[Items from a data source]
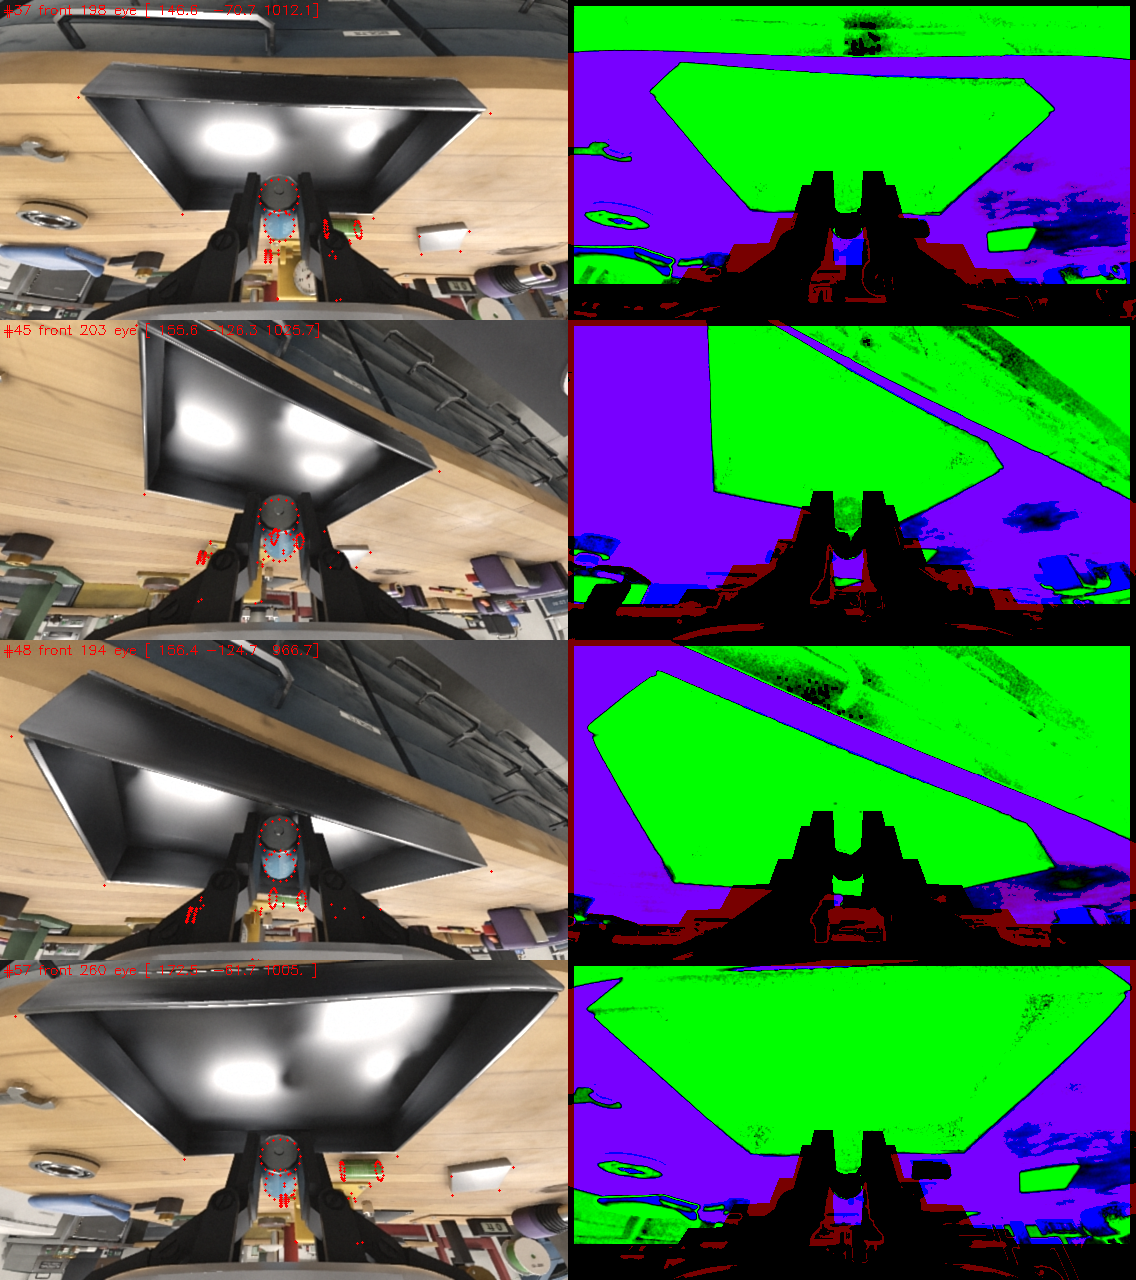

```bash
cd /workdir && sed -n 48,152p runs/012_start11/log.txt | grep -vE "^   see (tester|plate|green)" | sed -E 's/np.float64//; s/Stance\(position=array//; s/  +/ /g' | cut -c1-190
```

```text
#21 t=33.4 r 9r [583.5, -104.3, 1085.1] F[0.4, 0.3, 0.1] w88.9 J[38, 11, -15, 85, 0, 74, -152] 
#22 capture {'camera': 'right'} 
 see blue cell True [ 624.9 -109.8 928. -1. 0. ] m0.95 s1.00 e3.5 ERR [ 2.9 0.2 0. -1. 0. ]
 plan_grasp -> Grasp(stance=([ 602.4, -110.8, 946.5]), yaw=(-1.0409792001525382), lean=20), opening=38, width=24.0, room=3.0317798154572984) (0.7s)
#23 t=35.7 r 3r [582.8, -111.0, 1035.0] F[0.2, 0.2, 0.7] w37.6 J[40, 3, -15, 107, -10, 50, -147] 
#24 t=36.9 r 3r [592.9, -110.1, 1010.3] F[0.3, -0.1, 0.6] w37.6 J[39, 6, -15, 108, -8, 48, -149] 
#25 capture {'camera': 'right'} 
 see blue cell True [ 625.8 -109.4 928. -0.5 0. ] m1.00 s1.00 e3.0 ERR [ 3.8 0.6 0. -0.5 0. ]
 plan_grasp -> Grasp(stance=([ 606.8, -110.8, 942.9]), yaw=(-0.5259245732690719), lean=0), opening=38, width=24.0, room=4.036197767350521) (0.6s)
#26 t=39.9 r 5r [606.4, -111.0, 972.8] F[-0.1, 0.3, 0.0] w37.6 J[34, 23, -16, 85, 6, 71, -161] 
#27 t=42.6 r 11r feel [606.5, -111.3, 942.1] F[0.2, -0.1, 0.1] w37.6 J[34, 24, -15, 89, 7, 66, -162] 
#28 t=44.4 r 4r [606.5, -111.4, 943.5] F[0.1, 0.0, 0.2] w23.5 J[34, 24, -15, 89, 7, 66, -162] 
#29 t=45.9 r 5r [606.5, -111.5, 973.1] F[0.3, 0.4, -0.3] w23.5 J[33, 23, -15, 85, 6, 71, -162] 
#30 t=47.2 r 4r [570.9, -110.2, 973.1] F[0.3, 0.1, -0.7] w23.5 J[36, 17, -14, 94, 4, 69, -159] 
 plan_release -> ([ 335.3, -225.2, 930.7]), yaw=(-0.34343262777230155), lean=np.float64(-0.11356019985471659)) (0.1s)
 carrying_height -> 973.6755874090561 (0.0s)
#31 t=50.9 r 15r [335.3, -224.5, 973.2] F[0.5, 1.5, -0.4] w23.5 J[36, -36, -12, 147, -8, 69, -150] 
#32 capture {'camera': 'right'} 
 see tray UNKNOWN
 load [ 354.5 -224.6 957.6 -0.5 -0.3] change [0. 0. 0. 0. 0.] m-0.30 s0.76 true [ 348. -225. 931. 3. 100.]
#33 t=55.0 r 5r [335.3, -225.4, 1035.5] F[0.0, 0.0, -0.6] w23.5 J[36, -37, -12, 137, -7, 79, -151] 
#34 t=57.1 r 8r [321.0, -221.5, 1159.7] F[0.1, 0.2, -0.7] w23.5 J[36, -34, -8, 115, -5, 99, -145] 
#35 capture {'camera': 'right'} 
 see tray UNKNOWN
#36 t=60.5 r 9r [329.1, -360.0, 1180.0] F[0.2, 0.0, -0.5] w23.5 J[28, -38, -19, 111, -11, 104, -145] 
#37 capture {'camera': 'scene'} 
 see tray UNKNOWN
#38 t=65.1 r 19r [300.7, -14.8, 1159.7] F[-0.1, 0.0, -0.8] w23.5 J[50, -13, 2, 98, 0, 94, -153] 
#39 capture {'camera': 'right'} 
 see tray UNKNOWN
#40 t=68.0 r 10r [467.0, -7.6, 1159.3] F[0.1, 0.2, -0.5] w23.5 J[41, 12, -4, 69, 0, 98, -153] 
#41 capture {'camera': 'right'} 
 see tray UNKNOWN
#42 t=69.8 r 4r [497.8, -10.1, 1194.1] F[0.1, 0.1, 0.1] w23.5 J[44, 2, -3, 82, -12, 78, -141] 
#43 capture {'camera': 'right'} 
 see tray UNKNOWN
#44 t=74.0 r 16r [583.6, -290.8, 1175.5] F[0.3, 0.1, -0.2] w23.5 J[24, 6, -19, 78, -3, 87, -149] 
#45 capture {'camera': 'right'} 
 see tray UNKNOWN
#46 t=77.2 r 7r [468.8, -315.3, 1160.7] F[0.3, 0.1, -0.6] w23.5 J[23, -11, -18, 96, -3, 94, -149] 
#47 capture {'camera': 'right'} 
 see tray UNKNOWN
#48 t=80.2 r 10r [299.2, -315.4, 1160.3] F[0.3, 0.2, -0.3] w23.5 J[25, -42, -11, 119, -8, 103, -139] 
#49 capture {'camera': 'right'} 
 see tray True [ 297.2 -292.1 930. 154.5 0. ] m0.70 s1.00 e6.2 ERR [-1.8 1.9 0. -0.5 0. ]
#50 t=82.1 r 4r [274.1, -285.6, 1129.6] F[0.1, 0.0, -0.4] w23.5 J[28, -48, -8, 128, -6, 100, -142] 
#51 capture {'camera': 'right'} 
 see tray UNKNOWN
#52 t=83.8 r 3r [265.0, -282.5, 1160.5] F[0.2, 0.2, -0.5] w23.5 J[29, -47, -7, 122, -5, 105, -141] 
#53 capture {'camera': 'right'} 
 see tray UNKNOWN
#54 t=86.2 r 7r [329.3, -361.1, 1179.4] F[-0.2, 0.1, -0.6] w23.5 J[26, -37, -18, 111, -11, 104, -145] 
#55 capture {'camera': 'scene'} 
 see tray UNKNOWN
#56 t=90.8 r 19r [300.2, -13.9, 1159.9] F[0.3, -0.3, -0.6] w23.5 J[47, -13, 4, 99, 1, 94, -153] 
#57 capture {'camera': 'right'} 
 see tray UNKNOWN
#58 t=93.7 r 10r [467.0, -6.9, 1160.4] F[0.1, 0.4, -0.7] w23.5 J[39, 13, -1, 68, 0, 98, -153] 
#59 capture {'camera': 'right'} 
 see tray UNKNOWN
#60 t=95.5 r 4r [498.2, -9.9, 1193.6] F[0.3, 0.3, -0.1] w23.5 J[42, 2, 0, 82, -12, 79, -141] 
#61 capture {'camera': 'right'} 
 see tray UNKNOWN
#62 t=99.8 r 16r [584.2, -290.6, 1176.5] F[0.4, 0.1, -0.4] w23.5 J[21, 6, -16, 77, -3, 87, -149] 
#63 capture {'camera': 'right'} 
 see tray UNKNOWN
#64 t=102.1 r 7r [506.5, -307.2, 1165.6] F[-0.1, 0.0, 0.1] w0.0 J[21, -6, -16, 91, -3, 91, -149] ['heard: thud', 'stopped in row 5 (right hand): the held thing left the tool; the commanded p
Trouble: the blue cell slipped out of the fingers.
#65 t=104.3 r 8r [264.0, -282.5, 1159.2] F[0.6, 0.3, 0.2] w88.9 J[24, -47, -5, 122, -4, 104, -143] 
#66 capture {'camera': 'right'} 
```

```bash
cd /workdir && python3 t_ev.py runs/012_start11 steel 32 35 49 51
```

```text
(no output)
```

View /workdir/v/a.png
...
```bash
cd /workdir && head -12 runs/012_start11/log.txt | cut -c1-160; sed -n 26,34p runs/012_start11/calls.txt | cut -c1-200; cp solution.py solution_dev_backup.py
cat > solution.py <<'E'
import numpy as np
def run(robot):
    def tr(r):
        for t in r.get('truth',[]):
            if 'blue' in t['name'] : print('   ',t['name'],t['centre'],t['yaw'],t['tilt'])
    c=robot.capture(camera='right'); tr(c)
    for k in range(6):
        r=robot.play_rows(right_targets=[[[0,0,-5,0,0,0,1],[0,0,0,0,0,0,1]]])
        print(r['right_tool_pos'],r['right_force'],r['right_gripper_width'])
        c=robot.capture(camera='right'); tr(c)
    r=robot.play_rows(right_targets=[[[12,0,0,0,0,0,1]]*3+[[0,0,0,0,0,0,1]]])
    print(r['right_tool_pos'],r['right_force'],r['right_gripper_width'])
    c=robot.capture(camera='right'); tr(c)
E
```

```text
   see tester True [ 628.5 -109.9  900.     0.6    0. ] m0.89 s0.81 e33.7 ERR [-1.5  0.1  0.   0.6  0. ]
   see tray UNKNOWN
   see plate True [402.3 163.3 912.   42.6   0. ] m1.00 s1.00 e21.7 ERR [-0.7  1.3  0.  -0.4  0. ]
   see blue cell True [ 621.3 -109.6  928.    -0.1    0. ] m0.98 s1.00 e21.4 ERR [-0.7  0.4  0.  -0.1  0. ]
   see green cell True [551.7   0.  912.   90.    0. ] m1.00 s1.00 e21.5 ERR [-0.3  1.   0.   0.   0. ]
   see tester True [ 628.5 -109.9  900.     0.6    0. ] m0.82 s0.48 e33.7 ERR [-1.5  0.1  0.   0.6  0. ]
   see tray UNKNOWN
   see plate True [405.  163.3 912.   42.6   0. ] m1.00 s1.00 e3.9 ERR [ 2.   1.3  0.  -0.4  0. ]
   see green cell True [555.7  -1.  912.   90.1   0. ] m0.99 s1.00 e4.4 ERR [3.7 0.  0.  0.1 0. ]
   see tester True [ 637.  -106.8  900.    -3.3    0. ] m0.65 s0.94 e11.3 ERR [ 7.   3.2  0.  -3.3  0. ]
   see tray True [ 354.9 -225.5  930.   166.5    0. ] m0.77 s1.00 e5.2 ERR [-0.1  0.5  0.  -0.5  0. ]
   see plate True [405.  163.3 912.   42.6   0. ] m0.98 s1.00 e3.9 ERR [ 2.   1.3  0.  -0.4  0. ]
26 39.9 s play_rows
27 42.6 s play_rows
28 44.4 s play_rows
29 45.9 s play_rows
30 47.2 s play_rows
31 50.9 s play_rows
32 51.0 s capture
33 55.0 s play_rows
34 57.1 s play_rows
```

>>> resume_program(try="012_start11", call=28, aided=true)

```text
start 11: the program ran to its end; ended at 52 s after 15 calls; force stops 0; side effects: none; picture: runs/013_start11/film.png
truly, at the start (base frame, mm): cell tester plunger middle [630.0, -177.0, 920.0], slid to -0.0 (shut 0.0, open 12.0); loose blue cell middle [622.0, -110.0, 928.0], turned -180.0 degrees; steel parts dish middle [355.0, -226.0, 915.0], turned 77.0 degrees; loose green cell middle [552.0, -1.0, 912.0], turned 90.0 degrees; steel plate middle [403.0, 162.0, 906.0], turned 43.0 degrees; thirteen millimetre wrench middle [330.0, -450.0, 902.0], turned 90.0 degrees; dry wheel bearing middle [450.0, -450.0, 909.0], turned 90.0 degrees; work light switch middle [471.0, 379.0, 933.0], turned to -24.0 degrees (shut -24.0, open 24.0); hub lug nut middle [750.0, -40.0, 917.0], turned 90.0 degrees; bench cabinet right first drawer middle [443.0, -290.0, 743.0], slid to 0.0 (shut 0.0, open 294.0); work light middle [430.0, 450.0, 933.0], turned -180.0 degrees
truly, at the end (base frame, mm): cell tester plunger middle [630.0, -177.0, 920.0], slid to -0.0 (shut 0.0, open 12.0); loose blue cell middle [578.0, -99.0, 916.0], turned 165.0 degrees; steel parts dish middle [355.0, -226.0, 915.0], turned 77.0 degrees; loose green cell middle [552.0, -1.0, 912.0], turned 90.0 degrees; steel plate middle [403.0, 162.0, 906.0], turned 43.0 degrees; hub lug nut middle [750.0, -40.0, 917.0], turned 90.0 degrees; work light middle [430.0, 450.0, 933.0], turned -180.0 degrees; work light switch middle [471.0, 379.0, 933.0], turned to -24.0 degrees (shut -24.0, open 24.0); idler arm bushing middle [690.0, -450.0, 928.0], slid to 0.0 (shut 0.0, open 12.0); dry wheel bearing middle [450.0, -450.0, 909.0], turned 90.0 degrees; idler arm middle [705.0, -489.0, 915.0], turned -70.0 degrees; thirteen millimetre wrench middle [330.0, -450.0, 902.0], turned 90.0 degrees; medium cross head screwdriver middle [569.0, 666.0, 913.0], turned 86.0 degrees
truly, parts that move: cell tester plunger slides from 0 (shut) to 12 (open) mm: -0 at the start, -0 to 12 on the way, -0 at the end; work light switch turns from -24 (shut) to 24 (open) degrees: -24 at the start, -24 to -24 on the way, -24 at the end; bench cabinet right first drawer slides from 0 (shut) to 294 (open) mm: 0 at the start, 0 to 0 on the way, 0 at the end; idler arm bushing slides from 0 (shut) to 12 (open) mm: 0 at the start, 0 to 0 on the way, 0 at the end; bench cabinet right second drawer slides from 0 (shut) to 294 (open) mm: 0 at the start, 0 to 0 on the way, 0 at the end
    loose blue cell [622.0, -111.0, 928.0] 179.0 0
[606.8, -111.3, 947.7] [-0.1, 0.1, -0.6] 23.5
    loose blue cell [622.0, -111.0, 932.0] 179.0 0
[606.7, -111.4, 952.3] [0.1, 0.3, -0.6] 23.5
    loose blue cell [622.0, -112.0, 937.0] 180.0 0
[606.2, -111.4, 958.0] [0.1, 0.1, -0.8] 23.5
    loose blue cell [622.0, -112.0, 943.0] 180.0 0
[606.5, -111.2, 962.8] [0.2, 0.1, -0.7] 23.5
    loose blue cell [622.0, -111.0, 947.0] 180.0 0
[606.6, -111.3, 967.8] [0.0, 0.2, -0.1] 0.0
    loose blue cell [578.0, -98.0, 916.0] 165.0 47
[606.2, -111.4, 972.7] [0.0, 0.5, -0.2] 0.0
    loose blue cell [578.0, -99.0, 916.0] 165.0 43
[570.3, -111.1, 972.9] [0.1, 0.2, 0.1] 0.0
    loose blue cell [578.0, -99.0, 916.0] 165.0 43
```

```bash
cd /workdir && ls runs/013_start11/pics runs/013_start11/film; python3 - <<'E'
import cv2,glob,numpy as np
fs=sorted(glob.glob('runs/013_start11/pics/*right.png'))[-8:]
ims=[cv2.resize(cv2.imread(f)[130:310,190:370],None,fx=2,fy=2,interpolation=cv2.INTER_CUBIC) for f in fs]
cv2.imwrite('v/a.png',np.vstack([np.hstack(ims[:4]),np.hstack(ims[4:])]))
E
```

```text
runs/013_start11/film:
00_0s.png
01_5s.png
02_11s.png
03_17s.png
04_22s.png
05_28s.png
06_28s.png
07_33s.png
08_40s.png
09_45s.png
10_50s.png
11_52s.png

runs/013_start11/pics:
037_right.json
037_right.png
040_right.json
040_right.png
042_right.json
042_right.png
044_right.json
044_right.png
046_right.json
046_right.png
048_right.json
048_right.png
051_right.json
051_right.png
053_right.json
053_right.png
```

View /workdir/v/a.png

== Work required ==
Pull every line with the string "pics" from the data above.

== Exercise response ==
cd /workdir && ls runs/013_start11/pics runs/013_start11/film; python3 - <<'E'
fs=sorted(glob.glob('runs/013_start11/pics/*right.png'))[-8:]
runs/013_start11/pics:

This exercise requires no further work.